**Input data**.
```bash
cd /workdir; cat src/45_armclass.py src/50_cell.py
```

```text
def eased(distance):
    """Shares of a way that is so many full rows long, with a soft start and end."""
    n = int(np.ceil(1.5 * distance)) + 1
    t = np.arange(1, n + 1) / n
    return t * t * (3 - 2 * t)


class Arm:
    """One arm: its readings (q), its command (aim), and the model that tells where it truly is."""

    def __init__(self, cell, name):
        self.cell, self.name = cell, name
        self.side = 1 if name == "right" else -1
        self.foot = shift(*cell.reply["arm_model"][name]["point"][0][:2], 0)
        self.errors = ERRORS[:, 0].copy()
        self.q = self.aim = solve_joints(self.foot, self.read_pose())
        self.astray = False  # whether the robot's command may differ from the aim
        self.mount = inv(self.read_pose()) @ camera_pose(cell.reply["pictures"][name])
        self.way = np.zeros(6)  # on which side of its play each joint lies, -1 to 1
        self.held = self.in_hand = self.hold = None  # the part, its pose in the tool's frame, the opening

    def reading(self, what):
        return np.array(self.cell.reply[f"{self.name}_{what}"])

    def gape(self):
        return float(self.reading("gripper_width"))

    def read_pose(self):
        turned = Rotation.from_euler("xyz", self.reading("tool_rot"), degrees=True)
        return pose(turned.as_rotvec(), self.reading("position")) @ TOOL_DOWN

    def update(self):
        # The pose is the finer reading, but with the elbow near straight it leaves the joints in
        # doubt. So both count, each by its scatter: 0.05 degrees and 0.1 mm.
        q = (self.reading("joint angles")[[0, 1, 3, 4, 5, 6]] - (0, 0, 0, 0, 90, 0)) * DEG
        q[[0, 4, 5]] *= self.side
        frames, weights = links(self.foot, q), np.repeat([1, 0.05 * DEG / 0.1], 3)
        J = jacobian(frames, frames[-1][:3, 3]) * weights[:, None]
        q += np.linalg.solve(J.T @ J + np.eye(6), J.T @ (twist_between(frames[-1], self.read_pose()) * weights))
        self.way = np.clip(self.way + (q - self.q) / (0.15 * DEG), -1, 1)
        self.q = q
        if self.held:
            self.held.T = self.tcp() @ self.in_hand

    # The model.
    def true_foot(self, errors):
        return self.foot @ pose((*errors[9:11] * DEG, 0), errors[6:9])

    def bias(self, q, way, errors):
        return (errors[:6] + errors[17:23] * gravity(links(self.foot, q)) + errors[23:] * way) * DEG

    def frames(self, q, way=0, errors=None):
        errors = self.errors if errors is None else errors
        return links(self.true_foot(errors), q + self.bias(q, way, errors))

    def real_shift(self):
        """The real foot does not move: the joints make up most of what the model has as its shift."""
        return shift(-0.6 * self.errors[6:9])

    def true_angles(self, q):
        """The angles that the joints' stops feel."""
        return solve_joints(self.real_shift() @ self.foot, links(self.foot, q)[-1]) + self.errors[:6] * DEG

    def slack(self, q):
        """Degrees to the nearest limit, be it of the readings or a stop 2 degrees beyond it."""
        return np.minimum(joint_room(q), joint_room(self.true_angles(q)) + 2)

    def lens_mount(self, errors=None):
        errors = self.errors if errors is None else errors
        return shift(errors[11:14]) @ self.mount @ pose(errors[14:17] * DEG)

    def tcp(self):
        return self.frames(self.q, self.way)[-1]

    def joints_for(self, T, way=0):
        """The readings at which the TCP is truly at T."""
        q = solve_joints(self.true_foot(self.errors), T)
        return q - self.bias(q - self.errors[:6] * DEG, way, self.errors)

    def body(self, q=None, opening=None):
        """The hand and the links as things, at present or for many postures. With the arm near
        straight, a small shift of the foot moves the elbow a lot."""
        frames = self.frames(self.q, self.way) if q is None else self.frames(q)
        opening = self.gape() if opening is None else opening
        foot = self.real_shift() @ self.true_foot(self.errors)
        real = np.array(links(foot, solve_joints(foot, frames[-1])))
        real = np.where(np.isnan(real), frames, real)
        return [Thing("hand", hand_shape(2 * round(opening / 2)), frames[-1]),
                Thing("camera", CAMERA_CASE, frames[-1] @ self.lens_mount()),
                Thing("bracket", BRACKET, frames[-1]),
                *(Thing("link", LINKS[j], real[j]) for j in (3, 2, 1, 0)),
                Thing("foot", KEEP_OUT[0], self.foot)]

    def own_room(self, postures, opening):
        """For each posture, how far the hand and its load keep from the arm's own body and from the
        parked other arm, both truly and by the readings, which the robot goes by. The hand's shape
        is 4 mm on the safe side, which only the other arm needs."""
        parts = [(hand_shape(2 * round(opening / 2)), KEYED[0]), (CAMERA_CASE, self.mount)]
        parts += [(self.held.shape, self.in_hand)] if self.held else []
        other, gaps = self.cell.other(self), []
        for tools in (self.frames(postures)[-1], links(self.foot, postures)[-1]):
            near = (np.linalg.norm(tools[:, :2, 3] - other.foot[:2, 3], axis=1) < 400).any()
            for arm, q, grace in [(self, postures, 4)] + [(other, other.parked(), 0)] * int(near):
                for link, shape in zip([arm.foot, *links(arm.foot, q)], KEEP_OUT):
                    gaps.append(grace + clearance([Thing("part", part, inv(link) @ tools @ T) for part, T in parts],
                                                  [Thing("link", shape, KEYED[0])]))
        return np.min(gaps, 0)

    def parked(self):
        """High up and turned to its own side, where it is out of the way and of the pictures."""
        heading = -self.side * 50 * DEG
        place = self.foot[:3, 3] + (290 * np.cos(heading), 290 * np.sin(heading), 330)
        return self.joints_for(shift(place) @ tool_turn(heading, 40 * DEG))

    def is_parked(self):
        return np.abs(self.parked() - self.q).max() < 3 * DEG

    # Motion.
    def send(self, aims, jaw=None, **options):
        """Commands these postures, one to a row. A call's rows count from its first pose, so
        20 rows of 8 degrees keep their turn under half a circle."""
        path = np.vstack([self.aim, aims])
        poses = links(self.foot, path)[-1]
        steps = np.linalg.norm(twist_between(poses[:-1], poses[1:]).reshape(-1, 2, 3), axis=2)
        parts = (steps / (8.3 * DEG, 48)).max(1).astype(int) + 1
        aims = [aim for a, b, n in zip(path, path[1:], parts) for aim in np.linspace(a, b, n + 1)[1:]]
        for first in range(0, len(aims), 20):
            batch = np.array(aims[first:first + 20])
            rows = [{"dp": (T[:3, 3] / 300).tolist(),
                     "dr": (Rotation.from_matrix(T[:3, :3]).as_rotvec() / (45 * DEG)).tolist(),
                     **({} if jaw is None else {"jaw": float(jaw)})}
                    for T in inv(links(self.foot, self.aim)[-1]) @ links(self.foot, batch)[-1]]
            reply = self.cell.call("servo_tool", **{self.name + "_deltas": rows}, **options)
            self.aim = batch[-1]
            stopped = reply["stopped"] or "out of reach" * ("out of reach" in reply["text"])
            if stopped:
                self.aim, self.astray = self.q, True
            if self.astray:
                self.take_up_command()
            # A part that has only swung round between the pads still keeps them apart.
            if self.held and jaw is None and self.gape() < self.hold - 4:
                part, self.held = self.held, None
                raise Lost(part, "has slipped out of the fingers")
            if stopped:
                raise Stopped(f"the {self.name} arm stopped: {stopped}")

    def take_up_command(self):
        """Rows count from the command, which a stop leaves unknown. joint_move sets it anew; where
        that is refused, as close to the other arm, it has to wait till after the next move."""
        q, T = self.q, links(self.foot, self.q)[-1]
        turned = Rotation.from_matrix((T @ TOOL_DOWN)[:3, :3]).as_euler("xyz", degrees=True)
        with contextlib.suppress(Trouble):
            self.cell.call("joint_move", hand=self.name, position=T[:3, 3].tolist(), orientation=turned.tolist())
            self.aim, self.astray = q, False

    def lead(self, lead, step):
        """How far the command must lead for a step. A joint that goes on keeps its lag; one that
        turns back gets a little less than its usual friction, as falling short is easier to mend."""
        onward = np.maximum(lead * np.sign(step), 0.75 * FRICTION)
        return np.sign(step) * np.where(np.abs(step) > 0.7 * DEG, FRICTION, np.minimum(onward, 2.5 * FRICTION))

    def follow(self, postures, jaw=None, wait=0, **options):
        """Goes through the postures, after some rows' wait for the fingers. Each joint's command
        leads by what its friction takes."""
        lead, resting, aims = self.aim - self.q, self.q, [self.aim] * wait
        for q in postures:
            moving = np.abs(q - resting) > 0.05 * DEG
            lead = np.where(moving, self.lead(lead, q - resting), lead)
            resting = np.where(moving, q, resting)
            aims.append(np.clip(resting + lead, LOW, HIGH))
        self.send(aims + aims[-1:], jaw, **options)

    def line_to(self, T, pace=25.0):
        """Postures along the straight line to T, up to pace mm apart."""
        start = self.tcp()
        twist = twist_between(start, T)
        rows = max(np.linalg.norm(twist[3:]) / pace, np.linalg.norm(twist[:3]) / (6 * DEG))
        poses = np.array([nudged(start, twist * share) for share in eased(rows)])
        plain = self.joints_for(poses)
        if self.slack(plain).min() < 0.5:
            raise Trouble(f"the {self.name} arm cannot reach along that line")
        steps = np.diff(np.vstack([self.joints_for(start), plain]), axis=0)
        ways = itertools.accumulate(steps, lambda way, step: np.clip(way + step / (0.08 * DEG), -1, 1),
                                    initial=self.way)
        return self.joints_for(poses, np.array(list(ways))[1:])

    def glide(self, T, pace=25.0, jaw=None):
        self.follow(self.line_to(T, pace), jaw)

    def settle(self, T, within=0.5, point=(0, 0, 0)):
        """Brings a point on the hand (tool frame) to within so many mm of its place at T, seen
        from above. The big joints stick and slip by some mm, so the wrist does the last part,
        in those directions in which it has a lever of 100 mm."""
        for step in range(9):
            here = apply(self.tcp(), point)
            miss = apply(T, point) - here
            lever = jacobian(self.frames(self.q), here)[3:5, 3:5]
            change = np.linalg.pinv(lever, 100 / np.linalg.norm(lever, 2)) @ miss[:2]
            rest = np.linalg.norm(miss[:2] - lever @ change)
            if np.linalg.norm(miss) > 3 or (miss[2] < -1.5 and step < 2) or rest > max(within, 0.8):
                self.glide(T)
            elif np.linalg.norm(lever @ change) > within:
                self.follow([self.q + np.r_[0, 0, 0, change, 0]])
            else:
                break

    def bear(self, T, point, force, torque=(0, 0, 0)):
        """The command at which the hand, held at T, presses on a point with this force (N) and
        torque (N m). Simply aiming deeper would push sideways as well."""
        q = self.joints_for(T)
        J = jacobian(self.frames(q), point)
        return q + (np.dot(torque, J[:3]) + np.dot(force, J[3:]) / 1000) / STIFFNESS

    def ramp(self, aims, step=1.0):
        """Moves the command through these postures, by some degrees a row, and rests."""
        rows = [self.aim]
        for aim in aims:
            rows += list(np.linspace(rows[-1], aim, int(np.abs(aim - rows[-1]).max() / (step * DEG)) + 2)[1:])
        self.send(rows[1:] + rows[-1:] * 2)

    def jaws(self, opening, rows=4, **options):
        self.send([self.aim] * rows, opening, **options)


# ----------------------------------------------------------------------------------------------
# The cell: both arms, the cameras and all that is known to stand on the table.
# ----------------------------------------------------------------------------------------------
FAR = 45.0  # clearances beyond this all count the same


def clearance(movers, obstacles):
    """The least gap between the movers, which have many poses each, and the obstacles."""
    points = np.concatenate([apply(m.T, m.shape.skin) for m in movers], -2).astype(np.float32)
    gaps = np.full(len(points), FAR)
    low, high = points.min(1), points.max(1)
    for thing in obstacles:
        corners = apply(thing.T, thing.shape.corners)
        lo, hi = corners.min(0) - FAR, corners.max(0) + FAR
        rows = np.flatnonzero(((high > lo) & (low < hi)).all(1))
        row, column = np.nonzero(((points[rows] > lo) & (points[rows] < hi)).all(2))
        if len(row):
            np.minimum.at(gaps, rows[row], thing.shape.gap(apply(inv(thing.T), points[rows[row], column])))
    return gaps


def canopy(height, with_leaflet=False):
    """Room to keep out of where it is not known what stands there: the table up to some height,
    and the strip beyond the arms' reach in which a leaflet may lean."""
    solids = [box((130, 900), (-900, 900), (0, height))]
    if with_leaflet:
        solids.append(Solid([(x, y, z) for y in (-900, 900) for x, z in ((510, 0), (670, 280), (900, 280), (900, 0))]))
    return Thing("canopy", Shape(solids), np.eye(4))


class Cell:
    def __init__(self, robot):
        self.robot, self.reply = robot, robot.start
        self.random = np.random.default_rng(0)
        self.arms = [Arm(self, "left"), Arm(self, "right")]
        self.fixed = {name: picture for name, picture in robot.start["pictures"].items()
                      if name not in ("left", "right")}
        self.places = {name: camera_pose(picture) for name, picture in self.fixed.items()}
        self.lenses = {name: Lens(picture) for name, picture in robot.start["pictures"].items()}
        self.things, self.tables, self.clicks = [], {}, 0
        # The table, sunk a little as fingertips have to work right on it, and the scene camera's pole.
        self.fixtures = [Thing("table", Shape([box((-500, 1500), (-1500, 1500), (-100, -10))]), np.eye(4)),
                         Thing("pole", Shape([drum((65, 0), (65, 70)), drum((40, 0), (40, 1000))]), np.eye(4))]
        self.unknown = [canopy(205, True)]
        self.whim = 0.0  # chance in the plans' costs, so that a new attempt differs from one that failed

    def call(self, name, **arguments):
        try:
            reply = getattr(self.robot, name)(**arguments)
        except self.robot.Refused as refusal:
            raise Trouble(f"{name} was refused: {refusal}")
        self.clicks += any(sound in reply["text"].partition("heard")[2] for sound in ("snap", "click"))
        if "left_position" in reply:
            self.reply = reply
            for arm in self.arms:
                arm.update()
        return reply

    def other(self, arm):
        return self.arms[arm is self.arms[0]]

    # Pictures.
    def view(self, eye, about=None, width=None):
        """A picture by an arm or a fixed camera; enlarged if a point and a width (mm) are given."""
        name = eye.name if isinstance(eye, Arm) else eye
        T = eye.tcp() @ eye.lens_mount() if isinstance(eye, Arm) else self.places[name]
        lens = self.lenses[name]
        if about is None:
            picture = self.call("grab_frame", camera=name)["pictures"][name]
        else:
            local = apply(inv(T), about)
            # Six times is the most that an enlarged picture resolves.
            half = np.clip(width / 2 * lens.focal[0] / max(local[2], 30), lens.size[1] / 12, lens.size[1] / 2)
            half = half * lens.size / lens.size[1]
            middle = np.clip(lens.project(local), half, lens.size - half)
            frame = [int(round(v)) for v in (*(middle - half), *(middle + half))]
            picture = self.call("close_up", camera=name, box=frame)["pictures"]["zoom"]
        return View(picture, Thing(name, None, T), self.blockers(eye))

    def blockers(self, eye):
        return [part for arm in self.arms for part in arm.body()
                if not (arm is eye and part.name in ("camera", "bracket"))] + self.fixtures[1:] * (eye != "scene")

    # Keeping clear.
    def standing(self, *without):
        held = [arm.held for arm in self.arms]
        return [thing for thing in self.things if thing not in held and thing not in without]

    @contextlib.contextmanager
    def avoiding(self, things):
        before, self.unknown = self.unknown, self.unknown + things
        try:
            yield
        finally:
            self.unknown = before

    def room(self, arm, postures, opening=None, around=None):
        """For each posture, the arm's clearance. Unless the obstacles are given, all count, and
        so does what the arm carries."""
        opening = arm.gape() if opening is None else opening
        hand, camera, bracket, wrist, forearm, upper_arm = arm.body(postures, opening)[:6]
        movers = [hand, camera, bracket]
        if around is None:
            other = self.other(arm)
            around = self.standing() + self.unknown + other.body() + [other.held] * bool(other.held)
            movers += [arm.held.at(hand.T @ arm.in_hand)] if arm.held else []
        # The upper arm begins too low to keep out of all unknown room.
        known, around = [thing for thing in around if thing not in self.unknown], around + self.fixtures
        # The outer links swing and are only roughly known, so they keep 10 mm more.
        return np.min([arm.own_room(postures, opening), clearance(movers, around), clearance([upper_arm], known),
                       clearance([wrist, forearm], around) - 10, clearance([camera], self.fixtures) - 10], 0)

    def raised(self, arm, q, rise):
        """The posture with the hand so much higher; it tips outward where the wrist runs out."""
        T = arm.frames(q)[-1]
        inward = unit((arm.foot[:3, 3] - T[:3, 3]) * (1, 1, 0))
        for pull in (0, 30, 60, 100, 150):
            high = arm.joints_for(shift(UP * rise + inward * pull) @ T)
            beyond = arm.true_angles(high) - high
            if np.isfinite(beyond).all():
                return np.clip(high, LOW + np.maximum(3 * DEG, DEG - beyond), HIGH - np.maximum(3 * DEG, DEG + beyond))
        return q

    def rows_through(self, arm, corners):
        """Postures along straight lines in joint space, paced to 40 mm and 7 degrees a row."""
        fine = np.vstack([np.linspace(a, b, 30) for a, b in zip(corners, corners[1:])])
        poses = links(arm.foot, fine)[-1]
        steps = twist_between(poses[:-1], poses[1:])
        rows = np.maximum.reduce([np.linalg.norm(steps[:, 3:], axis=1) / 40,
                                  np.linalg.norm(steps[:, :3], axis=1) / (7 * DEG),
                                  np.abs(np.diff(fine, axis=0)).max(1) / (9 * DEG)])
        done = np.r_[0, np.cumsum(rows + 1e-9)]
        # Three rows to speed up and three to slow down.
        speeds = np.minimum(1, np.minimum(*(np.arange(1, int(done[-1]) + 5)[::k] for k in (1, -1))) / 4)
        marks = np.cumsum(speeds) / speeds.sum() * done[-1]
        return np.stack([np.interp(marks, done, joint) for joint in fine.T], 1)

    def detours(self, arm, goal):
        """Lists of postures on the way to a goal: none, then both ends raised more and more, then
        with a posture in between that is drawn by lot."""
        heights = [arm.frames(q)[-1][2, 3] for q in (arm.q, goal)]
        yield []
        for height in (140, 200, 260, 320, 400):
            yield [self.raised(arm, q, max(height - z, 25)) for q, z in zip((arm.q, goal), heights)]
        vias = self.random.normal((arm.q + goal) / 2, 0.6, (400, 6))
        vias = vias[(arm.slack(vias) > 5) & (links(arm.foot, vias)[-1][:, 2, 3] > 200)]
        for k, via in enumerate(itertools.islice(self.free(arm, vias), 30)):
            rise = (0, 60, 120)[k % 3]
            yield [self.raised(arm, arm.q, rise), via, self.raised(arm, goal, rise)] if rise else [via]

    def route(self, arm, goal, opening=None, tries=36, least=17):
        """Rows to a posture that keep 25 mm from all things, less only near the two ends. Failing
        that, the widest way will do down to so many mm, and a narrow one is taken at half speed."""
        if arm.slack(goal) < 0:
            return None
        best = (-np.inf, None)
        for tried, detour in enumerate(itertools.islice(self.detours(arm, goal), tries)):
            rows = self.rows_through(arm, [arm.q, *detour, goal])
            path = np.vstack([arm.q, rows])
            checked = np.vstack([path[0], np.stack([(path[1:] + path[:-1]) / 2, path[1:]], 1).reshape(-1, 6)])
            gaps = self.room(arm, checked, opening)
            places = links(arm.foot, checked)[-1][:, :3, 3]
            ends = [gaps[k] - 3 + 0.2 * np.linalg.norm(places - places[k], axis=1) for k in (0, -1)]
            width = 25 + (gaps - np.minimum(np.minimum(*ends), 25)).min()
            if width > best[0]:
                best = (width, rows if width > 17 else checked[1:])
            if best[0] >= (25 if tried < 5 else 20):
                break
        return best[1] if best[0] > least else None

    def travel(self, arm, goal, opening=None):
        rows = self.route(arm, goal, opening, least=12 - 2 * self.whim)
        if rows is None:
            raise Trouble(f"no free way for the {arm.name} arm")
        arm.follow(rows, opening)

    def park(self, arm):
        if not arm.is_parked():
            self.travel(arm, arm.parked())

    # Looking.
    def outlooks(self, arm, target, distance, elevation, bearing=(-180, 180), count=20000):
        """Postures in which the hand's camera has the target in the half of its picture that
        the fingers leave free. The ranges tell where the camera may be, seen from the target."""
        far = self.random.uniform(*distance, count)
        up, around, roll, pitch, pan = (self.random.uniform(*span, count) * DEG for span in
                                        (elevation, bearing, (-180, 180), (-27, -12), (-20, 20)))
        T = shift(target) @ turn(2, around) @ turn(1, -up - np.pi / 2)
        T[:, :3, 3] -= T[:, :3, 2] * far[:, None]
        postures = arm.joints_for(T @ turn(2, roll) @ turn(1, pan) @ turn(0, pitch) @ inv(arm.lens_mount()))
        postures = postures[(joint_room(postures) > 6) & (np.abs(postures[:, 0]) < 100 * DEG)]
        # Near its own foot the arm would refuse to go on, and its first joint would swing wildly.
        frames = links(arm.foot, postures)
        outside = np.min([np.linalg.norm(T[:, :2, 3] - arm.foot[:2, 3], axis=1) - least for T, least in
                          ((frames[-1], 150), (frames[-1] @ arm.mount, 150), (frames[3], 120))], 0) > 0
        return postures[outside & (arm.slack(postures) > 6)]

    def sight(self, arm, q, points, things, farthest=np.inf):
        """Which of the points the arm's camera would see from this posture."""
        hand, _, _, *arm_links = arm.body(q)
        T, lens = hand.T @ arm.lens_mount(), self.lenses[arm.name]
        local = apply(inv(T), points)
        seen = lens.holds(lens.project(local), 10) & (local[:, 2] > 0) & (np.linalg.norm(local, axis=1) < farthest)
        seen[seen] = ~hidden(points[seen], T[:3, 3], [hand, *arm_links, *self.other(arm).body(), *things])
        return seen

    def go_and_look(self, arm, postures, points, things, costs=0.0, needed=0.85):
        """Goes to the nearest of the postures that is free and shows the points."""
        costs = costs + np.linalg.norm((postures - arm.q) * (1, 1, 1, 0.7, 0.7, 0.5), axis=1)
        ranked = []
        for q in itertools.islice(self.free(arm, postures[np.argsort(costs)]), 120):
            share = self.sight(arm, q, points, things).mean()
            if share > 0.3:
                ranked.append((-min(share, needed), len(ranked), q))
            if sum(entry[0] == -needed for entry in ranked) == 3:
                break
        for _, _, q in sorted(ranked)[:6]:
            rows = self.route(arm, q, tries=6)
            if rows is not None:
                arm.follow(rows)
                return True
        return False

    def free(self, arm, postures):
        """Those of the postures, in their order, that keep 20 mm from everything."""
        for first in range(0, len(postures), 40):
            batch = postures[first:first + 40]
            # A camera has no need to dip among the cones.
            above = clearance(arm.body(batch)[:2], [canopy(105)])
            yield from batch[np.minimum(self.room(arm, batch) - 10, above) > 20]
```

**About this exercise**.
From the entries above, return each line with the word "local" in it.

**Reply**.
            local = apply(inv(T), about)
            half = np.clip(width / 2 * lens.focal[0] / max(local[2], 30), lens.size[1] / 12, lens.size[1] / 2)
            middle = np.clip(lens.project(local), half, lens.size - half)
        local = apply(inv(T), points)
        seen = lens.holds(lens.project(local), 10) & (local[:, 2] > 0) & (np.linalg.norm(local, axis=1) < farthest)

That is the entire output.